Redeeming Scars

Tattoo double mastectomy

News Article: Pink Ink – Tattoos transform mastectomy scars into beauty. Photo credit: Tina Bafaro

Cancer changes you. Physically. Emotionally. It leaves permanent scars. Every woman who faces breast cancer follows a unique path on how to heal from it. I am going to write about MY path. I am not judging anyone else’s choices…but explaining why this was the best route for ME. I also know it’s a bit unconventional and want to share my process. Maybe my words can help someone else make their own personal decision. I couldn’t find much information online for women like me. (P.Ink was the most helpful) Women who don’t want to do reconstruction but also don’t want to leave their scars the way they are. Women who are looking for something a bit different and to create something NEW.

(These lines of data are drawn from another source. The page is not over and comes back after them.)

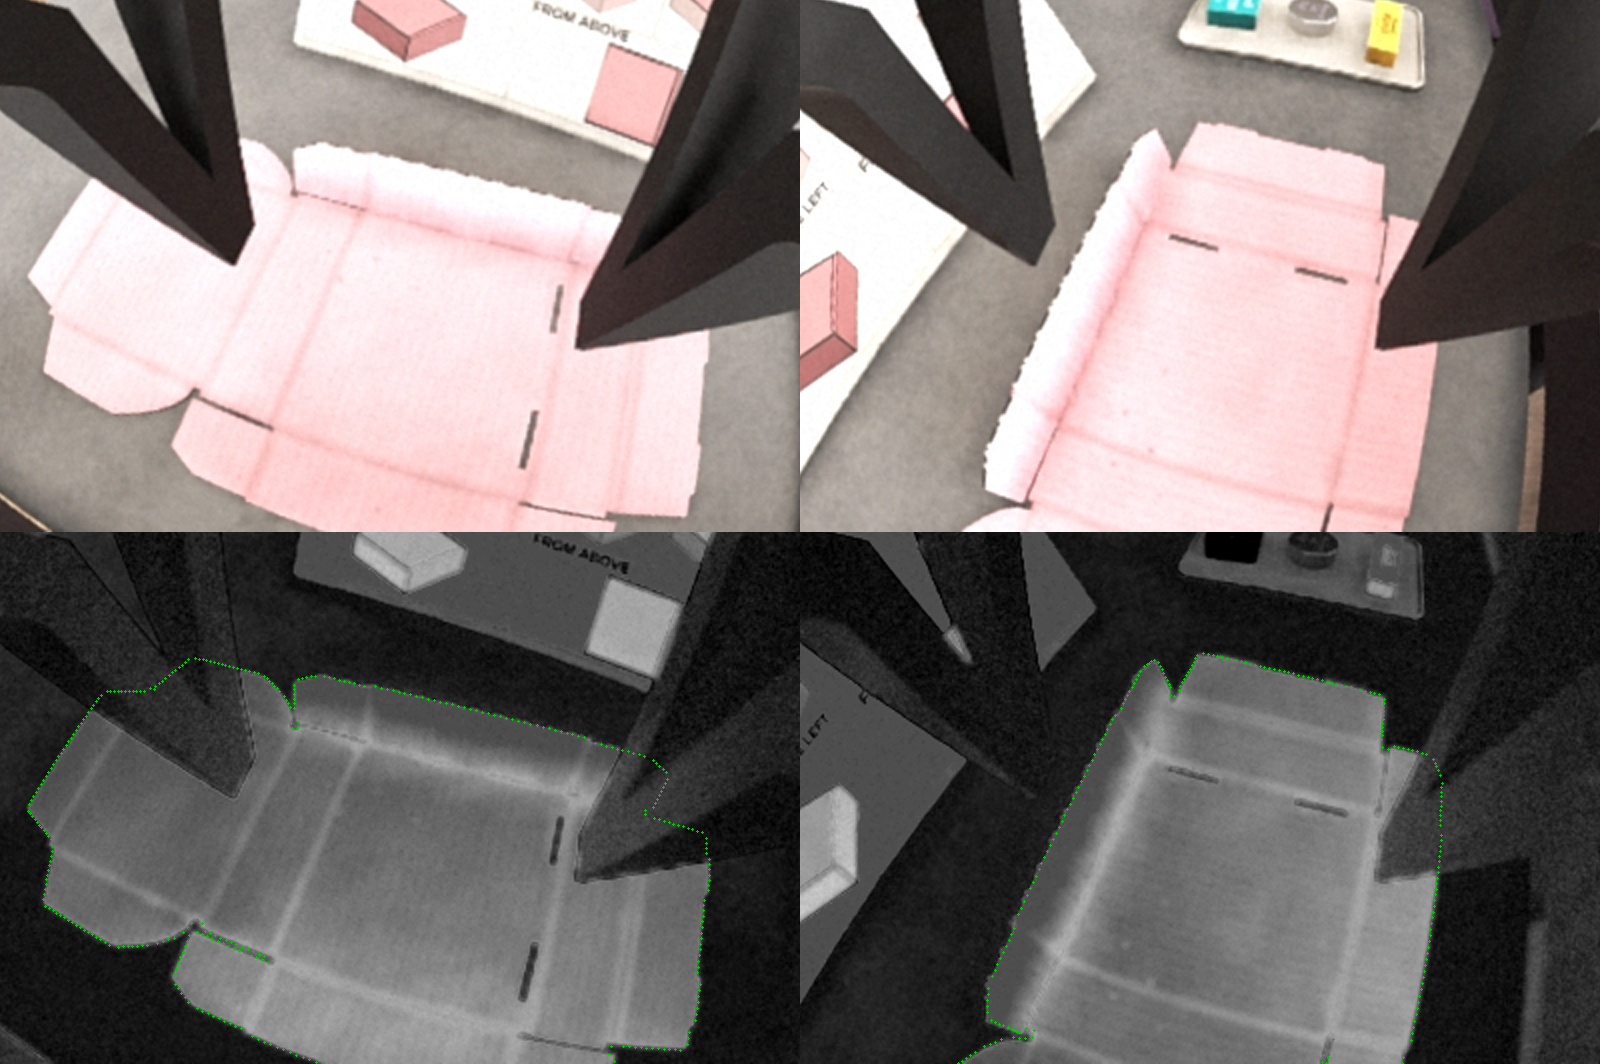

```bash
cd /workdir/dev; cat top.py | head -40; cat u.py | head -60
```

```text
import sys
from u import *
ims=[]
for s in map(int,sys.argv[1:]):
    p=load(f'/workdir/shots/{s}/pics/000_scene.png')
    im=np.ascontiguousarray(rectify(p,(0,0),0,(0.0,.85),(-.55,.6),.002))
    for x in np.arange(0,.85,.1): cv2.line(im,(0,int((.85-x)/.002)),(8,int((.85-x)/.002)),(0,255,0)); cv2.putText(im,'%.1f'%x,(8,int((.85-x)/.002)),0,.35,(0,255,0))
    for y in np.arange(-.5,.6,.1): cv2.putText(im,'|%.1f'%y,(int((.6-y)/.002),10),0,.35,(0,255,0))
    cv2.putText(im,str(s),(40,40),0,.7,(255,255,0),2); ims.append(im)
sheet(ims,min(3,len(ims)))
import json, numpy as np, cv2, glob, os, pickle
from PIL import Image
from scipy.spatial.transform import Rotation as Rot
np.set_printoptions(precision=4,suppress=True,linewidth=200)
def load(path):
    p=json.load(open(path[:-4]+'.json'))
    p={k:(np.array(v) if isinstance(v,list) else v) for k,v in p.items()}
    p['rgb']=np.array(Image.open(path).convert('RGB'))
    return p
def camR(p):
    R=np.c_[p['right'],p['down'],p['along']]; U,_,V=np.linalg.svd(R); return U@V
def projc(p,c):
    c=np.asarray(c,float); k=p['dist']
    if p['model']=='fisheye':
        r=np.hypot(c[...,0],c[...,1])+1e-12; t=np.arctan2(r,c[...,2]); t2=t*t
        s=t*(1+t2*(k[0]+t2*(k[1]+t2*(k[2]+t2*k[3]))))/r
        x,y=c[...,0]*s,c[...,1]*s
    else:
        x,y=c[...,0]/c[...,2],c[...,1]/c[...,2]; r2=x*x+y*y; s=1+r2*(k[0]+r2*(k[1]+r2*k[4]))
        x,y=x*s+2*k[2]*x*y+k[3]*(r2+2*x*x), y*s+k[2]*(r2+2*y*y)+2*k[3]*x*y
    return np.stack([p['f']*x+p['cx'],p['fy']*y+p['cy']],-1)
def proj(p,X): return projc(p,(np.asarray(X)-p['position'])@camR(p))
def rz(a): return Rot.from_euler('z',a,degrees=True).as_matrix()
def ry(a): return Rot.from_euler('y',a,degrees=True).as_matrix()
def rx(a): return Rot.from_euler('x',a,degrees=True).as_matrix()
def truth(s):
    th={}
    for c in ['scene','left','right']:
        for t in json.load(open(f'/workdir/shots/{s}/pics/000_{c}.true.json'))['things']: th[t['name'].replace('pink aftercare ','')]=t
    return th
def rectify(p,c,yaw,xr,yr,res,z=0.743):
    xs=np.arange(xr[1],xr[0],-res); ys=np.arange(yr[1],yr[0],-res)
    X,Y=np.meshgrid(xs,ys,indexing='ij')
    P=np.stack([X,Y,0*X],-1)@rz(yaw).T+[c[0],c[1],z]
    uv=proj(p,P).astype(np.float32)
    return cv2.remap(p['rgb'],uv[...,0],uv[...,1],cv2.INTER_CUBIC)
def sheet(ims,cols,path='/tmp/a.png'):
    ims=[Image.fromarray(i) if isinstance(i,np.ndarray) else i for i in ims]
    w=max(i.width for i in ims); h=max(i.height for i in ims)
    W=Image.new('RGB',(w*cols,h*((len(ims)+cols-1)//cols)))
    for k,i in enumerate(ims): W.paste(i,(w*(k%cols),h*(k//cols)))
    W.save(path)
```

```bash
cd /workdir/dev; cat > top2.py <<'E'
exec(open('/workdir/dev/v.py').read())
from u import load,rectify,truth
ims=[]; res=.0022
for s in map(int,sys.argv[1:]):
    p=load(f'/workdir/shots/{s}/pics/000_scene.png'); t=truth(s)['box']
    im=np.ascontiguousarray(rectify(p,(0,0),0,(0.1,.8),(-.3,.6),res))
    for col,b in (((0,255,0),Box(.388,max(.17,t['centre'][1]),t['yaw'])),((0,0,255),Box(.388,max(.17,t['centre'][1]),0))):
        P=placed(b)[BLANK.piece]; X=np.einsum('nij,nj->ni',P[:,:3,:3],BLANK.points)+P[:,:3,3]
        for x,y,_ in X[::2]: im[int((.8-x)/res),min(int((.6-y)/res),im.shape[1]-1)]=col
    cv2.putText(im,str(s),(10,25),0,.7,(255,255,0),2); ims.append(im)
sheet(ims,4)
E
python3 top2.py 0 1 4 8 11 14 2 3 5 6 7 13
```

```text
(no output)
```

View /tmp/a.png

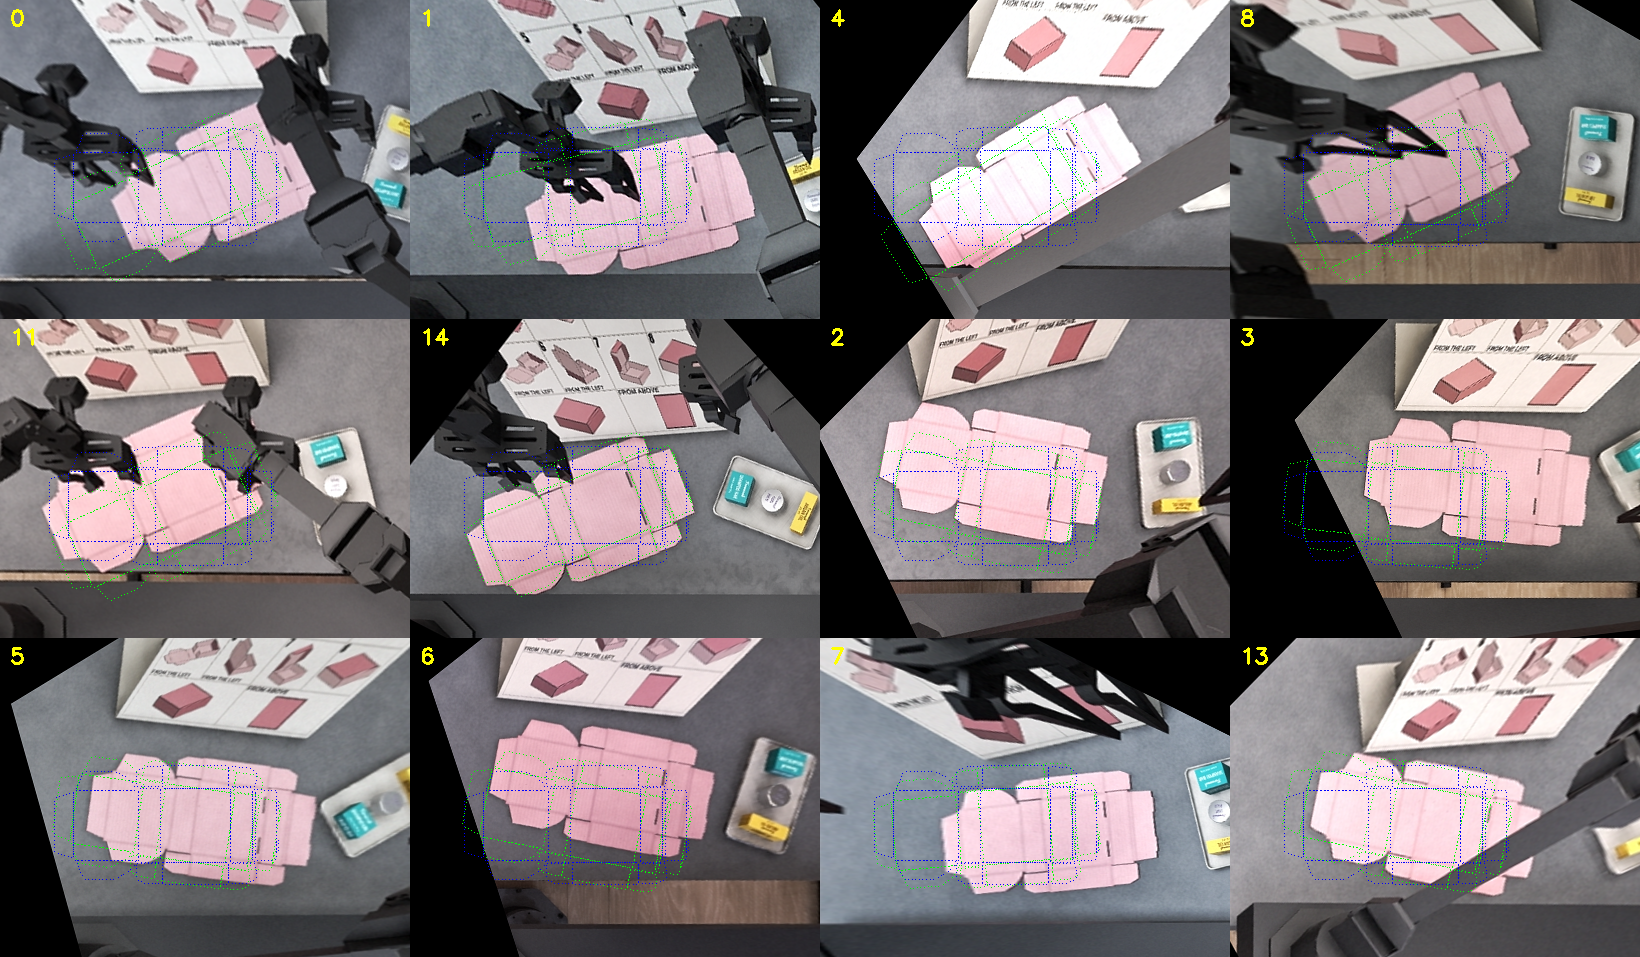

Well…information or not…I am scheduled on Friday for my first tattoo…to use my scar as a canvas for a piece of art.

I am excited. I am nervous. I’ve cleared it with all my doctors. I am ready. Here’s how I got here:

First let me start with…why reconstruction wasn’t for me.

When cancer is discovered and a mastectomy is the recommended treatment most often that breast (or breasts) are fully removed. In Dutch it is called a “Borstamputatie”…literally translated a Breast Amputation. Harsh but true. Typically, a woman is left with a blank space and scar where the breast used to be…so when she begins to think about moving forward a new breast truly is RECONSTRUCTION. There is nothing there. It is not “enhancement”. They need to build a completely new breast and it often involves multiple surgeries with many months of pain.

There are various ways to go about reconstruction and I will just briefly describe the one recommended to me so you get an idea. They suggested a silicone form for the breast…but you can’t just go straight from nothing to silicone…first they need to create a space for it. And that involves Tissue Expanders. Imagine a tire jack slowly lifting a car to create space underneath to change the tire. Tissue expanders work in a similar way. They are periodically filled with a saline solution to increase the volume and create more space for the implant. Women I know have described this feeling as having a rock in their chest they can’t remove and it can be very painful. Since I had radiation, there is a good chance my skin/tissue is so damaged that I couldn’t keep the tissue expander in place and there would be complications. They solve this by taking a thin muscle from my back (Latissimus Dorsi) and wrap it around the front to increase the strength of the area. Then they fill the expander over the course of 6-8 months (or longer) until I’m ready for my exchange surgery where they remove the expander and place the implant. There is always a chance for complications…and the recovery can take some time.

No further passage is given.